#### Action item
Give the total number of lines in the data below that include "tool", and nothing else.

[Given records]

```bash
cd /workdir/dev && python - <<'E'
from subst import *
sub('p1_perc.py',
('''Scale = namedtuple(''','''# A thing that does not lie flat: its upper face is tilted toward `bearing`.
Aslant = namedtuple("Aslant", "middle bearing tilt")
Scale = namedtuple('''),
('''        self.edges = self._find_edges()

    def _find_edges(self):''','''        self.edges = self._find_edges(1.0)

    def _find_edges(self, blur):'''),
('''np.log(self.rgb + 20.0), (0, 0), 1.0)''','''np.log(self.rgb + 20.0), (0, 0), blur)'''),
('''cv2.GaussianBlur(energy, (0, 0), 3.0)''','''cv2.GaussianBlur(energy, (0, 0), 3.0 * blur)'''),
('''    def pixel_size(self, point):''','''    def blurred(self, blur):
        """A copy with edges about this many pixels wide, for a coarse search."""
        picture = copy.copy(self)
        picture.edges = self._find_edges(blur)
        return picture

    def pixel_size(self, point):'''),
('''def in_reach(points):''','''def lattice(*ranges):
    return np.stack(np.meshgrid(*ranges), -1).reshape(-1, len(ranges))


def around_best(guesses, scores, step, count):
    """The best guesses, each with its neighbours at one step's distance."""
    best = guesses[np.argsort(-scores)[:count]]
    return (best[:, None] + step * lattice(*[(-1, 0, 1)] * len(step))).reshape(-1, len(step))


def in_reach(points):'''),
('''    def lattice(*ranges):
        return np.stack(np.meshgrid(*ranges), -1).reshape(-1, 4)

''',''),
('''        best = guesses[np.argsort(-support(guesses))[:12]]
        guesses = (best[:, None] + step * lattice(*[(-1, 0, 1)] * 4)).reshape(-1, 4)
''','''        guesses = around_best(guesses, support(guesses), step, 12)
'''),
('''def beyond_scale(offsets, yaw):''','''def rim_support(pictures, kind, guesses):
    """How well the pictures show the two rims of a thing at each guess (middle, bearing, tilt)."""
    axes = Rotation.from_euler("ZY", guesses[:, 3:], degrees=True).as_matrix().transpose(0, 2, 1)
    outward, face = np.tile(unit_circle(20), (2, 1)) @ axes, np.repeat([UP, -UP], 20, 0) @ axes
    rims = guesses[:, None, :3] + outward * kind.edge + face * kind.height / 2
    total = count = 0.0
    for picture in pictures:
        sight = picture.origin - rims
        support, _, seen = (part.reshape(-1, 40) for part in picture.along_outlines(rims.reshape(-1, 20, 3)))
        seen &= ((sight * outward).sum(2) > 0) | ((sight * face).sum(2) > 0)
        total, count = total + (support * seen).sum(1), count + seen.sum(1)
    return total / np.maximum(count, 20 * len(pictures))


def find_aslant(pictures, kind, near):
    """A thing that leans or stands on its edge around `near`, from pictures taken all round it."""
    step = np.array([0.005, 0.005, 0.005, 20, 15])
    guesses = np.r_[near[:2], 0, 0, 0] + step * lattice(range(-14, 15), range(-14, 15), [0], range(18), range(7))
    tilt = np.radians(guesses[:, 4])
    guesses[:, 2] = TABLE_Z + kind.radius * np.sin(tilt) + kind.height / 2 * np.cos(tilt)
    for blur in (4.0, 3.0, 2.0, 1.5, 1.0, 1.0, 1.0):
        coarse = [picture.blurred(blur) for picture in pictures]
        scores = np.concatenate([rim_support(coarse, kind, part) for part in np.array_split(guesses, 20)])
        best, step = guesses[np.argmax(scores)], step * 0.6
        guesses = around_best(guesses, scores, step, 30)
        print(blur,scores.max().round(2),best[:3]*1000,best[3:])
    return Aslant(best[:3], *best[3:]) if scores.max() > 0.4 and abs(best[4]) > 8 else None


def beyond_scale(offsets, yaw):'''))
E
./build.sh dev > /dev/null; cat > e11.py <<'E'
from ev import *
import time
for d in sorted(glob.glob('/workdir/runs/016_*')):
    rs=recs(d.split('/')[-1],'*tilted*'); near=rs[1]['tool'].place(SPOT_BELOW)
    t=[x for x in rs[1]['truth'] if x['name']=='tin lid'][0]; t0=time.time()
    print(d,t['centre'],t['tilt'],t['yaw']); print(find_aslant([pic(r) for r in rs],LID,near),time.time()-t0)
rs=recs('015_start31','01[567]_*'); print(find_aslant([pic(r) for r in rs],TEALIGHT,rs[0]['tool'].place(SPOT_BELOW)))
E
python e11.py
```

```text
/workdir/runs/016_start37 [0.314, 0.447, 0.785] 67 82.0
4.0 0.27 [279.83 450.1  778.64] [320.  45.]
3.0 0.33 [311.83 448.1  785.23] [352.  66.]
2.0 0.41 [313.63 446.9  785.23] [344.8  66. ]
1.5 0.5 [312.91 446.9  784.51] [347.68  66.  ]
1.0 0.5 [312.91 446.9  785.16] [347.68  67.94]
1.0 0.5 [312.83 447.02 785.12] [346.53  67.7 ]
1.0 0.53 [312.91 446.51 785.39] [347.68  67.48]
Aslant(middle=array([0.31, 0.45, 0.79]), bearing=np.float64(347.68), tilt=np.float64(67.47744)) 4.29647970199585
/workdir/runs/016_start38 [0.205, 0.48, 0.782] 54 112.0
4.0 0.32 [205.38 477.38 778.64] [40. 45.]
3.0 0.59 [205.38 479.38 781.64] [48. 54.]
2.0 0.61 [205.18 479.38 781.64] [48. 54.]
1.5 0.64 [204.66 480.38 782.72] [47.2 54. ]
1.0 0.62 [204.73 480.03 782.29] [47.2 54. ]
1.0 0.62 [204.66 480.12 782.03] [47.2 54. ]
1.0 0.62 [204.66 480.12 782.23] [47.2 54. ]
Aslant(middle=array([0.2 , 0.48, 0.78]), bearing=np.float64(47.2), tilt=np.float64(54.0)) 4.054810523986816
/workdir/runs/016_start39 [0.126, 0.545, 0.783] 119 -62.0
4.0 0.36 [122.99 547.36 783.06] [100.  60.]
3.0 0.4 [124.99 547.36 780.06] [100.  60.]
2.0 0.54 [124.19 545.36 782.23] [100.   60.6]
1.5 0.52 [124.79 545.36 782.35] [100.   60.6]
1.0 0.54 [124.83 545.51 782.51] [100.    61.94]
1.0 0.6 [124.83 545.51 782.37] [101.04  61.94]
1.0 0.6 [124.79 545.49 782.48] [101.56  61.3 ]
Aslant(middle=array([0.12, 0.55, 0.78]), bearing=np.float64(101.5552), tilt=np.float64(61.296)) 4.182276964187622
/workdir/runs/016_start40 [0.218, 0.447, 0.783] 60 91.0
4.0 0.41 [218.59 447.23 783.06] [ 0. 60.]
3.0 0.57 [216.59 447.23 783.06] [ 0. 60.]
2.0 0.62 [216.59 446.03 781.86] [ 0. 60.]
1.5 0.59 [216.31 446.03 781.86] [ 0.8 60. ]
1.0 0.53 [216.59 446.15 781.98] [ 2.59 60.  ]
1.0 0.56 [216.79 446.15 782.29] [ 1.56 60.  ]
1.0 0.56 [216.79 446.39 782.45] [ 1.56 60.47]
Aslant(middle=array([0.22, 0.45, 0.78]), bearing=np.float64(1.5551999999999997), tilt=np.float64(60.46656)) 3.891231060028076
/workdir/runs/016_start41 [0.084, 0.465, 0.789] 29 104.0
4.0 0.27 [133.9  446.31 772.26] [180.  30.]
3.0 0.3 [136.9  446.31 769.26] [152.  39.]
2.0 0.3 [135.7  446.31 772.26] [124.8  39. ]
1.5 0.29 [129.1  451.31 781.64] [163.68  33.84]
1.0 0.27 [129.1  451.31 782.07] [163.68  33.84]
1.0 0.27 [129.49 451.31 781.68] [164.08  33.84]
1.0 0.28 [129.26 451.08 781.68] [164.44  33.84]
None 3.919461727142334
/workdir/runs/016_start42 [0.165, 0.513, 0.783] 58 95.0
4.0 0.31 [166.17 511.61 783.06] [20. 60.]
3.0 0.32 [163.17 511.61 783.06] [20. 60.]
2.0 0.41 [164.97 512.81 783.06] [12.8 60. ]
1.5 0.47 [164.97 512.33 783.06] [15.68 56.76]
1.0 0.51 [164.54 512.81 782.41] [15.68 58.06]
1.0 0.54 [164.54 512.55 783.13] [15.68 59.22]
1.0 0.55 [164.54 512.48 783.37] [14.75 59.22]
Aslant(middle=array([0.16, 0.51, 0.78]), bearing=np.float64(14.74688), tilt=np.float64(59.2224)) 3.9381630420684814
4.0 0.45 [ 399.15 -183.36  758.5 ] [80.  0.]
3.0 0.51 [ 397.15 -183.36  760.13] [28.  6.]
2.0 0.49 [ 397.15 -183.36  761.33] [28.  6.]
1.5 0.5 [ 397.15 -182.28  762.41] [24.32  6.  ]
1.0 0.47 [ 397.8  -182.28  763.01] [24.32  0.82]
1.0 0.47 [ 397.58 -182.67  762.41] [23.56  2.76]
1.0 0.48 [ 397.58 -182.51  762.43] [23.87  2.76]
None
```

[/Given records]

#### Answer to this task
2